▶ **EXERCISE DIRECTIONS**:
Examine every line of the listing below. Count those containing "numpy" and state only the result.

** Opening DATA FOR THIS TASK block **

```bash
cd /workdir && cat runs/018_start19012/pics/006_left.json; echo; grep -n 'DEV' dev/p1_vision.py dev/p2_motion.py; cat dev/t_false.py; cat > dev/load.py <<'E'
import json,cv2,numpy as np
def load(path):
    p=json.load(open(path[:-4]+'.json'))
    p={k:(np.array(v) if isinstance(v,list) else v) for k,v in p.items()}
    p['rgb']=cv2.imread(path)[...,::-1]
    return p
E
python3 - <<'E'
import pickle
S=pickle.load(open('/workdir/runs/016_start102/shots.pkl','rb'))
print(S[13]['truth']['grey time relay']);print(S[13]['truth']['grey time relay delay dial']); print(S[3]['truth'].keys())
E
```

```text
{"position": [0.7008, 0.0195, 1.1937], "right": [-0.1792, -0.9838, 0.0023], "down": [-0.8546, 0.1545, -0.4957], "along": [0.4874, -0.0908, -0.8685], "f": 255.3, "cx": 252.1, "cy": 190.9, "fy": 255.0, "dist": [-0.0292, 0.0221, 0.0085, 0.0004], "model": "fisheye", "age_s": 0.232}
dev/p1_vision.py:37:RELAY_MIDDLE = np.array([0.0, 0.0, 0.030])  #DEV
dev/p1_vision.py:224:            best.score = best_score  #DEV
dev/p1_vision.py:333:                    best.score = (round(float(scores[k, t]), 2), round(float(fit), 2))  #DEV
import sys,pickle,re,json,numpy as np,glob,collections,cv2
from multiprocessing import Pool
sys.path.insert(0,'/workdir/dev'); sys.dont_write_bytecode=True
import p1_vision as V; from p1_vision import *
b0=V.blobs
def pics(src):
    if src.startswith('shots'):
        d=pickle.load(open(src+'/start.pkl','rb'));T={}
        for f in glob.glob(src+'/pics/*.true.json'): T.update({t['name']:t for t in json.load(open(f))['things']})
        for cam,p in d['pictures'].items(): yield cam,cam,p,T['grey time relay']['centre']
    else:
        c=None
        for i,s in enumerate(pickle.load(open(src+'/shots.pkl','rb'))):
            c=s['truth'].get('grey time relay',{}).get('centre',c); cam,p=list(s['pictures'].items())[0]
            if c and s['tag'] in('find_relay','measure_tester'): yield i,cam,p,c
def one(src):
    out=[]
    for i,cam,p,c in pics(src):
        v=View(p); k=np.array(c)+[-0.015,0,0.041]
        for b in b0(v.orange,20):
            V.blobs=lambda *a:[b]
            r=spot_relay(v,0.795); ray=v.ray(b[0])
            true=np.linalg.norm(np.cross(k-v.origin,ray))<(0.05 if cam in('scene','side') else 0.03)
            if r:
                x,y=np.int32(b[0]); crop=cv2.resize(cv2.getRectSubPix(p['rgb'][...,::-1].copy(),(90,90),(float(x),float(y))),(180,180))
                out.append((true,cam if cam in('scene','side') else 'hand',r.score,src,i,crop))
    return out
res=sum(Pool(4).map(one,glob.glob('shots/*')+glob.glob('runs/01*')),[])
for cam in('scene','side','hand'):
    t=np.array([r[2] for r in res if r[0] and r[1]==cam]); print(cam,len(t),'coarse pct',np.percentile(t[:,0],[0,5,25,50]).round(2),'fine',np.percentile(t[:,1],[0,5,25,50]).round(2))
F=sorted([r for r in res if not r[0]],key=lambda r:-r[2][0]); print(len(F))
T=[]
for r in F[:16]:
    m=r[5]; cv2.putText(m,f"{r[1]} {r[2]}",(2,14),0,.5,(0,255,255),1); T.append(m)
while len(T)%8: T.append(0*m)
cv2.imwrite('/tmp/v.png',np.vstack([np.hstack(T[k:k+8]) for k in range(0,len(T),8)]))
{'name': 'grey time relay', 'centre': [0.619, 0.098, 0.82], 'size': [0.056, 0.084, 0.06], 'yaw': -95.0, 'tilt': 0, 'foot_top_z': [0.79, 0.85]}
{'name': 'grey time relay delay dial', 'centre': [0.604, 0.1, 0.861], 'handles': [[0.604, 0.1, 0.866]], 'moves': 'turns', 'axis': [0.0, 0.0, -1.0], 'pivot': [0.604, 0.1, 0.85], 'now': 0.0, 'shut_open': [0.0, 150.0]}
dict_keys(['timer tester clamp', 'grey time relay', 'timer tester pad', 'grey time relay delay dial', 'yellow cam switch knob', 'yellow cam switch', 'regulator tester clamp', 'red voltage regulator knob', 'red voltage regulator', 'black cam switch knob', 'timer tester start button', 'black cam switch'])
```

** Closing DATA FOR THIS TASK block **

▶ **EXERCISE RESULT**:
2